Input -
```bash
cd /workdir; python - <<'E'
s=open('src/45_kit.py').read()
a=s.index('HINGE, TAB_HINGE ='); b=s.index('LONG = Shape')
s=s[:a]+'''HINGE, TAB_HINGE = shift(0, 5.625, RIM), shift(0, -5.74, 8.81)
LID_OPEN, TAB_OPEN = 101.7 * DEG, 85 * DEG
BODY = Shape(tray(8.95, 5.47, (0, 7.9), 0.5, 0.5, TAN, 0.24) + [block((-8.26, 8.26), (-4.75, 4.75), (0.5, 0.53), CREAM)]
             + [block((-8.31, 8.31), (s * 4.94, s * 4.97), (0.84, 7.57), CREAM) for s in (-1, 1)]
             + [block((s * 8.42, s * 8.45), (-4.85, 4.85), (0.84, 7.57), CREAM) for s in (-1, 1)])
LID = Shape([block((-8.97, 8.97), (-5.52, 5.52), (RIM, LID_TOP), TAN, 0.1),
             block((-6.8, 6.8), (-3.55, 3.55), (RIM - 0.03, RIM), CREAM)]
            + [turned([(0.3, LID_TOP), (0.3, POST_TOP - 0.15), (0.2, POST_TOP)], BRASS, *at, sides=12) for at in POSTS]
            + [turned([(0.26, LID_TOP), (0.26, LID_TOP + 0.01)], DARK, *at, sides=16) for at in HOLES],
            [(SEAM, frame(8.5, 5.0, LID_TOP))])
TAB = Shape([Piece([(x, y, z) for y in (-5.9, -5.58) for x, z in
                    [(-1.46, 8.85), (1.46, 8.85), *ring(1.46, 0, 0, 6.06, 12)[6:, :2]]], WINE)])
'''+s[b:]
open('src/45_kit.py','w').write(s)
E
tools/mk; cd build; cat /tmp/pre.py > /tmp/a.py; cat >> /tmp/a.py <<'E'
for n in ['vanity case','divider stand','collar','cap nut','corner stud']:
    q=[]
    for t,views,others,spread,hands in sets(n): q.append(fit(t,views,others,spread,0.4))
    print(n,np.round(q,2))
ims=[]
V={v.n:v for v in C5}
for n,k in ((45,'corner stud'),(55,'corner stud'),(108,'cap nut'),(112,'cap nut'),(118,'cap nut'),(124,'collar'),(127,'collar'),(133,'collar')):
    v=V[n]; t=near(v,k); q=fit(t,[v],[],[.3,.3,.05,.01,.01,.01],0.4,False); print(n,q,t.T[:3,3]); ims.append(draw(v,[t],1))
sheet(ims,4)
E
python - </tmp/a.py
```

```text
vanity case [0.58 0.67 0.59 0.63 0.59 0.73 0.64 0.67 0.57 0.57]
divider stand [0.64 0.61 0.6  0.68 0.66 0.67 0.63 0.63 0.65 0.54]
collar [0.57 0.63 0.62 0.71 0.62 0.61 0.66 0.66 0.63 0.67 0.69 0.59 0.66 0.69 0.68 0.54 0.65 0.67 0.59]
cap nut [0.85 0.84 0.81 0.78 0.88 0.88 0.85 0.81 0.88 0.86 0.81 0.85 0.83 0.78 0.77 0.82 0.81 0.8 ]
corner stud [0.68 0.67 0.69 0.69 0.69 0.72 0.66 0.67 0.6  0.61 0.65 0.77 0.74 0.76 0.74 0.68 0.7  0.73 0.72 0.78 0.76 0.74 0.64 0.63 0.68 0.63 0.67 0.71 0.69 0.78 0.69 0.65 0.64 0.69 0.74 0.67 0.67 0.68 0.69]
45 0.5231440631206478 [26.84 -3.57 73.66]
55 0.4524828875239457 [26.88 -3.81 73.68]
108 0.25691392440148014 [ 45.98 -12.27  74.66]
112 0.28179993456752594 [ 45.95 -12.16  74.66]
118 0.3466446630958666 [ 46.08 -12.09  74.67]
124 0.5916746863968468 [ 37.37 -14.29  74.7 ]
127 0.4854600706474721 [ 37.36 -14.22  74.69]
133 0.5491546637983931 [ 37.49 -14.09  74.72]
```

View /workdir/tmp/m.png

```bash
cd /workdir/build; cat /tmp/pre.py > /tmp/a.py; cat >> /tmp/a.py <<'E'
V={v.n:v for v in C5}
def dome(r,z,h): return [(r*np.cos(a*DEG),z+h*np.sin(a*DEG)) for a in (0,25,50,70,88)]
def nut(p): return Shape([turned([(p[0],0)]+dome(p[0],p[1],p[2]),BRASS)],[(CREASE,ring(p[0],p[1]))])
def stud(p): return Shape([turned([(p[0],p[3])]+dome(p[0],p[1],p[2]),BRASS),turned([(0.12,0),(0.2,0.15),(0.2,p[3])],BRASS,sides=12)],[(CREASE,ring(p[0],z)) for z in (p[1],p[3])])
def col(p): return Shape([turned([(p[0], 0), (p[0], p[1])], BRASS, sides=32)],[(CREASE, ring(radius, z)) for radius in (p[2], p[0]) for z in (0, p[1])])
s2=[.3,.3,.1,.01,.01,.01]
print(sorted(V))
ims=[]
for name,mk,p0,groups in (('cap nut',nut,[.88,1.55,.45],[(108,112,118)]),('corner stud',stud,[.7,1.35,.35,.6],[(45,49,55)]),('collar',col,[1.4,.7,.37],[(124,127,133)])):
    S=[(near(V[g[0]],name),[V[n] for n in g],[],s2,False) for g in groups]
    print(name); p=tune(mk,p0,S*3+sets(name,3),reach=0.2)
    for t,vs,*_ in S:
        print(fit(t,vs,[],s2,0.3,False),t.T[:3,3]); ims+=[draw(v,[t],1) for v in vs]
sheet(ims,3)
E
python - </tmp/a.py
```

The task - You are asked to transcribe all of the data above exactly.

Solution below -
```bash
cd /workdir; python - <<'E'
s=open('src/45_kit.py').read()
a=s.index('HINGE, TAB_HINGE ='); b=s.index('LONG = Shape')
s=s[:a]+'''HINGE, TAB_HINGE = shift(0, 5.625, RIM), shift(0, -5.74, 8.81)
LID_OPEN, TAB_OPEN = 101.7 * DEG, 85 * DEG
BODY = Shape(tray(8.95, 5.47, (0, 7.9), 0.5, 0.5, TAN, 0.24) + [block((-8.26, 8.26), (-4.75, 4.75), (0.5, 0.53), CREAM)]
             + [block((-8.31, 8.31), (s * 4.94, s * 4.97), (0.84, 7.57), CREAM) for s in (-1, 1)]
             + [block((s * 8.42, s * 8.45), (-4.85, 4.85), (0.84, 7.57), CREAM) for s in (-1, 1)])
LID = Shape([block((-8.97, 8.97), (-5.52, 5.52), (RIM, LID_TOP), TAN, 0.1),
             block((-6.8, 6.8), (-3.55, 3.55), (RIM - 0.03, RIM), CREAM)]
            + [turned([(0.3, LID_TOP), (0.3, POST_TOP - 0.15), (0.2, POST_TOP)], BRASS, *at, sides=12) for at in POSTS]
            + [turned([(0.26, LID_TOP), (0.26, LID_TOP + 0.01)], DARK, *at, sides=16) for at in HOLES],
            [(SEAM, frame(8.5, 5.0, LID_TOP))])
TAB = Shape([Piece([(x, y, z) for y in (-5.9, -5.58) for x, z in
                    [(-1.46, 8.85), (1.46, 8.85), *ring(1.46, 0, 0, 6.06, 12)[6:, :2]]], WINE)])
'''+s[b:]
open('src/45_kit.py','w').write(s)
E
tools/mk; cd build; cat /tmp/pre.py > /tmp/a.py; cat >> /tmp/a.py <<'E'
for n in ['vanity case','divider stand','collar','cap nut','corner stud']:
    q=[]
    for t,views,others,spread,hands in sets(n): q.append(fit(t,views,others,spread,0.4))
    print(n,np.round(q,2))
ims=[]
V={v.n:v for v in C5}
for n,k in ((45,'corner stud'),(55,'corner stud'),(108,'cap nut'),(112,'cap nut'),(118,'cap nut'),(124,'collar'),(127,'collar'),(133,'collar')):
    v=V[n]; t=near(v,k); q=fit(t,[v],[],[.3,.3,.05,.01,.01,.01],0.4,False); print(n,q,t.T[:3,3]); ims.append(draw(v,[t],1))
sheet(ims,4)
E
python - </tmp/a.py
```

```text
vanity case [0.58 0.67 0.59 0.63 0.59 0.73 0.64 0.67 0.57 0.57]
divider stand [0.64 0.61 0.6  0.68 0.66 0.67 0.63 0.63 0.65 0.54]
collar [0.57 0.63 0.62 0.71 0.62 0.61 0.66 0.66 0.63 0.67 0.69 0.59 0.66 0.69 0.68 0.54 0.65 0.67 0.59]
cap nut [0.85 0.84 0.81 0.78 0.88 0.88 0.85 0.81 0.88 0.86 0.81 0.85 0.83 0.78 0.77 0.82 0.81 0.8 ]
corner stud [0.68 0.67 0.69 0.69 0.69 0.72 0.66 0.67 0.6  0.61 0.65 0.77 0.74 0.76 0.74 0.68 0.7  0.73 0.72 0.78 0.76 0.74 0.64 0.63 0.68 0.63 0.67 0.71 0.69 0.78 0.69 0.65 0.64 0.69 0.74 0.67 0.67 0.68 0.69]
45 0.5231440631206478 [26.84 -3.57 73.66]
55 0.4524828875239457 [26.88 -3.81 73.68]
108 0.25691392440148014 [ 45.98 -12.27  74.66]
112 0.28179993456752594 [ 45.95 -12.16  74.66]
118 0.3466446630958666 [ 46.08 -12.09  74.67]
124 0.5916746863968468 [ 37.37 -14.29  74.7 ]
127 0.4854600706474721 [ 37.36 -14.22  74.69]
133 0.5491546637983931 [ 37.49 -14.09  74.72]
```

View /workdir/tmp/m.png

```bash
cd /workdir/build; cat /tmp/pre.py > /tmp/a.py; cat >> /tmp/a.py <<'E'
V={v.n:v for v in C5}
def dome(r,z,h): return [(r*np.cos(a*DEG),z+h*np.sin(a*DEG)) for a in (0,25,50,70,88)]
def nut(p): return Shape([turned([(p[0],0)]+dome(p[0],p[1],p[2]),BRASS)],[(CREASE,ring(p[0],p[1]))])
def stud(p): return Shape([turned([(p[0],p[3])]+dome(p[0],p[1],p[2]),BRASS),turned([(0.12,0),(0.2,0.15),(0.2,p[3])],BRASS,sides=12)],[(CREASE,ring(p[0],z)) for z in (p[1],p[3])])
def col(p): return Shape([turned([(p[0], 0), (p[0], p[1])], BRASS, sides=32)],[(CREASE, ring(radius, z)) for radius in (p[2], p[0]) for z in (0, p[1])])
s2=[.3,.3,.1,.01,.01,.01]
print(sorted(V))
ims=[]
for name,mk,p0,groups in (('cap nut',nut,[.88,1.55,.45],[(108,112,118)]),('corner stud',stud,[.7,1.35,.35,.6],[(45,49,55)]),('collar',col,[1.4,.7,.37],[(124,127,133)])):
    S=[(near(V[g[0]],name),[V[n] for n in g],[],s2,False) for g in groups]
    print(name); p=tune(mk,p0,S*3+sets(name,3),reach=0.2)
    for t,vs,*_ in S:
        print(fit(t,vs,[],s2,0.3,False),t.T[:3,3]); ims+=[draw(v,[t],1) for v in vs]
sheet(ims,3)
E
python - </tmp/a.py
```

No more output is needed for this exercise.